Io: Ma come? Allora siamo tutti burattini in mano a questi gruppi?
Fai tu! Si spartiscono i pochi soldi, occupano i pochi posti all’università, fanno i consulenti per riciclare un po’ di denaro…pensa che ho fatto un lavoro per la SEI, prestigiosa casa editrice, che sperava andasse male il mio libro per non rimetterci. Sembra un paradosso? Devono essere in passivo con l’editoria per avere in attivo altre attività. Non vedi? Non capisci? Non senti? Non fare l’ingenuo. Tutto è diverso da ciò che sembra, qui in Italia. Niente è come appare…

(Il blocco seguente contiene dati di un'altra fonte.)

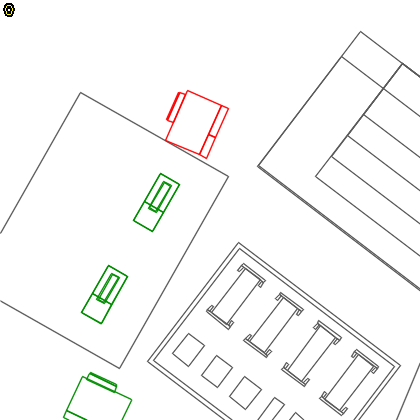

Io: E gli autori? Bassani, Calvino, Fenoglio, Gadda, il Novecento? Il mio Novecento?
Mezze calzette. Che ti frega degli autori italiani del Novecento. Bassani era un ebreo che odiava gli ebrei che a loro volta a Ferrara erano i più convinti fascisti. Bassani. Uno che ha costruito il suo impegno sociale solo per il fatto che un giorno l’hanno mandato fuori dalla Biblioteca Ariostea. Un rompicoglioni presuntuoso. Scrittore per “signore da salotto” che bevono il te alle cinque. E te lo dice uno che ha fatto il corso monografico su Bassani!
Io: E gli altri? Quelli di oggi?
Niente. Solo chiacchiera e distintivo. Leggi Kafka e Beckett e c’è già tutto. Forse un po’ Testori, forse lui. Che sperimentava sapendo cosa stava facendo. Poi buio. Tre lobby, in tutta Italia. E basta.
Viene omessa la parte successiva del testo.